Em coleção, historiadores defendem que processo de Independência do Brasil envolveu intensa mobilização popular, extrapolando a articulação de uma pequena elite dirigente

Ewerton Martins Ribeiro

O cenário: as plácidas margens de um riacho. O protagonista: um altivo príncipe que, montado em seu alazão, empunha o sabre e se prepara para soltar um grito libertador. No famoso óleo sobre tela de Pedro Américo, o “Independência ou morte!” de Pedro I selaria a emancipação brasileira da metrópole portuguesa no dia 7 de setembro de 1822.

Por mais caricata que essa alegoria possa parecer, ela ainda ilustra o discurso histórico dominante sobre a Independência do Brasil: a de que a nossa emancipação teria sido um processo resolvido por algumas poucas figuras, membros de uma elite dirigente, e em virtude de ocorrências mais precisamente delimitadas, como o improvável “Grito do Ipiranga”.

A essa narrativa reducionista da historiografica tradicional se opõe a série Guerra literária: panfletos da Independência (1820-1823), publicada pela Editora UFMG. Os panfletos transcritos na coleção demonstram que a independência foi o desfecho não apenas de heroísmo pessoal de Dom Pedro ou do arranjo que ele conseguira com seu pai, mas, sobretudo, de intensa mobilização social, e que transcorreu por todo o quadriênio, com marcas territoriais particulares.

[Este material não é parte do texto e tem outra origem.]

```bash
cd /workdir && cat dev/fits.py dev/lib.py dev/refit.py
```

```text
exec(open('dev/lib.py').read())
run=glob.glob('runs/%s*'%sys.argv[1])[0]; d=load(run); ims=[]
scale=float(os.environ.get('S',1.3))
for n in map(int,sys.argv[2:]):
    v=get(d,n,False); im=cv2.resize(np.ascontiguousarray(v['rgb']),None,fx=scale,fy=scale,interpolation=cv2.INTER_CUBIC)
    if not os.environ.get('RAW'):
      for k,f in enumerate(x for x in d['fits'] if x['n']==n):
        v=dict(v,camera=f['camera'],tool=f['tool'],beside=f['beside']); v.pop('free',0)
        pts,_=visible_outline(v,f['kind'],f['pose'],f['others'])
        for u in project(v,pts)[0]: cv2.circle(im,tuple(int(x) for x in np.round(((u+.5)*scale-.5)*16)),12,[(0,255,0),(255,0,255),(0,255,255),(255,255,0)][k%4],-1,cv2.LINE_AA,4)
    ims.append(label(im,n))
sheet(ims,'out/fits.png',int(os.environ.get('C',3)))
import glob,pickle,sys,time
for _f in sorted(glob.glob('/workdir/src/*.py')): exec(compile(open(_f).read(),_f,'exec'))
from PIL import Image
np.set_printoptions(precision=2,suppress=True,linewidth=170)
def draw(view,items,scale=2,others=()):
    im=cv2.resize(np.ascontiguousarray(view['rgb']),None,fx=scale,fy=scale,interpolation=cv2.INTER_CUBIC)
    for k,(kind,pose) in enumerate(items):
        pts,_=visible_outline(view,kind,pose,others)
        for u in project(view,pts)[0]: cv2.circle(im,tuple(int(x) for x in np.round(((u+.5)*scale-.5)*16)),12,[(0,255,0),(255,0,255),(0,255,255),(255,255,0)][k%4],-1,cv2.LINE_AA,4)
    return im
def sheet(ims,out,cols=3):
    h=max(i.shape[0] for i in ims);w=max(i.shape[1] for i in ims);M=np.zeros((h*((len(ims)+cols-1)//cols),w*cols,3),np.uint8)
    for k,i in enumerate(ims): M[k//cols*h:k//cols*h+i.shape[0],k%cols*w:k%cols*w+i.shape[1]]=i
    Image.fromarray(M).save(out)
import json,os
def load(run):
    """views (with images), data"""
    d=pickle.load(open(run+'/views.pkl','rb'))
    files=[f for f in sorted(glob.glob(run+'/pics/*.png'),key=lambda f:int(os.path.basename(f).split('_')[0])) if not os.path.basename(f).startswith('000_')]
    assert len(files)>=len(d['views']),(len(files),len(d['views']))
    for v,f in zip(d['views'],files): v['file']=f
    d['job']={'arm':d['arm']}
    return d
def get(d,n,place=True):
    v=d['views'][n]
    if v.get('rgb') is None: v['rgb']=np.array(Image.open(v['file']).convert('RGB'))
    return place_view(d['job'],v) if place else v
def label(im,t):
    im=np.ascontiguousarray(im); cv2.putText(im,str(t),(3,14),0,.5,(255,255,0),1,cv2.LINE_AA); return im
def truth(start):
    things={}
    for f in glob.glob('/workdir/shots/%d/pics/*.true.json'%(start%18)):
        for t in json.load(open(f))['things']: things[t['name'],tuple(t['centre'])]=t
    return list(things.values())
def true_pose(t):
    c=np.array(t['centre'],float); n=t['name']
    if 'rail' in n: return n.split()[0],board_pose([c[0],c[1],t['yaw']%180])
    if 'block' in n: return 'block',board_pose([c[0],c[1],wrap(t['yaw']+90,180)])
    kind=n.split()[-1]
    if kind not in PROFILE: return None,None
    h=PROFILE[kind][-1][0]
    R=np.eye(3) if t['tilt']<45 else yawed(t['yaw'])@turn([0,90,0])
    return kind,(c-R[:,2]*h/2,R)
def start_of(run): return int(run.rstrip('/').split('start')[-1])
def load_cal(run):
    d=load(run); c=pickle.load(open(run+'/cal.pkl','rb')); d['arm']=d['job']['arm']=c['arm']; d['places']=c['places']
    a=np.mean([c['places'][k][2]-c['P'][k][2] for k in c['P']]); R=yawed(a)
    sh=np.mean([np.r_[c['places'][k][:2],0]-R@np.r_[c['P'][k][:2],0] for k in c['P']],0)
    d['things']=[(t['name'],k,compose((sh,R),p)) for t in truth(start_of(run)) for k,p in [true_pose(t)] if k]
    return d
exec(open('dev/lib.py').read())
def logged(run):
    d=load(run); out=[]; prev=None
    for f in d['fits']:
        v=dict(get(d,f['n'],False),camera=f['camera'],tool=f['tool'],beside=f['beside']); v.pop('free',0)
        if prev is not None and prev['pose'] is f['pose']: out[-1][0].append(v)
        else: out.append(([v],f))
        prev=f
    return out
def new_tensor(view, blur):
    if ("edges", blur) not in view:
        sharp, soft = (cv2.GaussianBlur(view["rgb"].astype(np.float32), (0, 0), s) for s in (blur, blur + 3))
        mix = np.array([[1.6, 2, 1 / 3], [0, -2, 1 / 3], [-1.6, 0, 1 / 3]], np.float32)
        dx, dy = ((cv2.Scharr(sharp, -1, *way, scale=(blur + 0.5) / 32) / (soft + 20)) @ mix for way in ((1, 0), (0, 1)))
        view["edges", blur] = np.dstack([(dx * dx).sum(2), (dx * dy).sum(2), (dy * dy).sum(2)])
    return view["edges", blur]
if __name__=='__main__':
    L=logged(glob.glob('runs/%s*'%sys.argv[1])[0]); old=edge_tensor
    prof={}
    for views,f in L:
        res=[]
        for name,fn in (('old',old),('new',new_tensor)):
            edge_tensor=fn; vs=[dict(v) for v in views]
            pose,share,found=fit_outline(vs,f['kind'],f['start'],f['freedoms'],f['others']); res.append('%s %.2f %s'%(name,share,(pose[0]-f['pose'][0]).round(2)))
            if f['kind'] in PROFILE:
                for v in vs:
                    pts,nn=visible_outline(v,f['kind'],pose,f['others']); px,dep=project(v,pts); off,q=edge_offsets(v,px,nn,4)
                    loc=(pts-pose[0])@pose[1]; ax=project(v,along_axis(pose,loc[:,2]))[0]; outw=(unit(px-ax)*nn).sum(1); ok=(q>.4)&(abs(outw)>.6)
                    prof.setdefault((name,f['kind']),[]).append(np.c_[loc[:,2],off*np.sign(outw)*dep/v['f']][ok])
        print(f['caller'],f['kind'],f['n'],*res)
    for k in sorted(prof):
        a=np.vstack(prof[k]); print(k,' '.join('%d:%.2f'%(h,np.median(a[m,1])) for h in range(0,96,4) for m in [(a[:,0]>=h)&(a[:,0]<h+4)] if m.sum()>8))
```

Os livros trazem o resultado de uma pesquisa que remonta ao ano de 1997. “Eles são fruto de mais de uma década de trabalho e vão oferecer uma conotação diferente para a história da Independência brasileira. Até então, tinha-se a ideia de que a nossa independência se dera como um processo ‘de cima para baixo’, mas os panfletos problematizam isso. Os organizadores encontraram e reuniram um material que expõe a participação popular no processo de independência. Houve mobilização de diversos setores”, comenta o vice-diretor da Editora UFMG e professor da Faculdade de Letras, Roberto Said.

A série Guerra literária é composta de quatro volumes, que somam mais de três mil páginas e reúnem quase a totalidade dos panfletos impressos que resistiram ao tempo – materiais que, por estarem dispersos em arquivos do Brasil, de Portugal e do Uruguai, até então só eram usados de modo esporádico e fragmentário por historiadores.

A coleção foi organizada por José Murilo de Carvalho, professor emérito da Universidade Federal do Rio de Janeiro (UFRJ), com Lúcia Bastos, da Universidade do Estado do Rio de Janeiro (UERJ), e Marcello Basile, da Universidade Federal Rural do Rio de Janeiro (UFRRJ). Para José Murilo, os panfletos “são a prova de que existiu um debate muito intenso a respeito de todas as grandes decisões da Independência”.

Pena em punho

O primeiro volume da coleção, denominado Cartas, reúne os textos mais polêmicos e agressivos do conjunto: são documentos vazados em forma de cartas abertas que, dirigidos a pessoas específicas, provocaram réplicas e tréplicas num profícuo debate público entre funcionários públicos, religiosos, profissionais liberais, negociantes e proprietários de terra.

O segundo volume, Análises, traz reflexões, projetos, teses, refutações e defesas produzidos a respeito da tese de Independência em que se discutiam conceitos como os de liberalismo, constitucionalismo, secularismo, soberania, recolonização, entre outros – com forte presença do tema religião, em especial nos panfletos portugueses. São esses panfletos que oferecem o melhor termômetro do ambiente intelectual da época.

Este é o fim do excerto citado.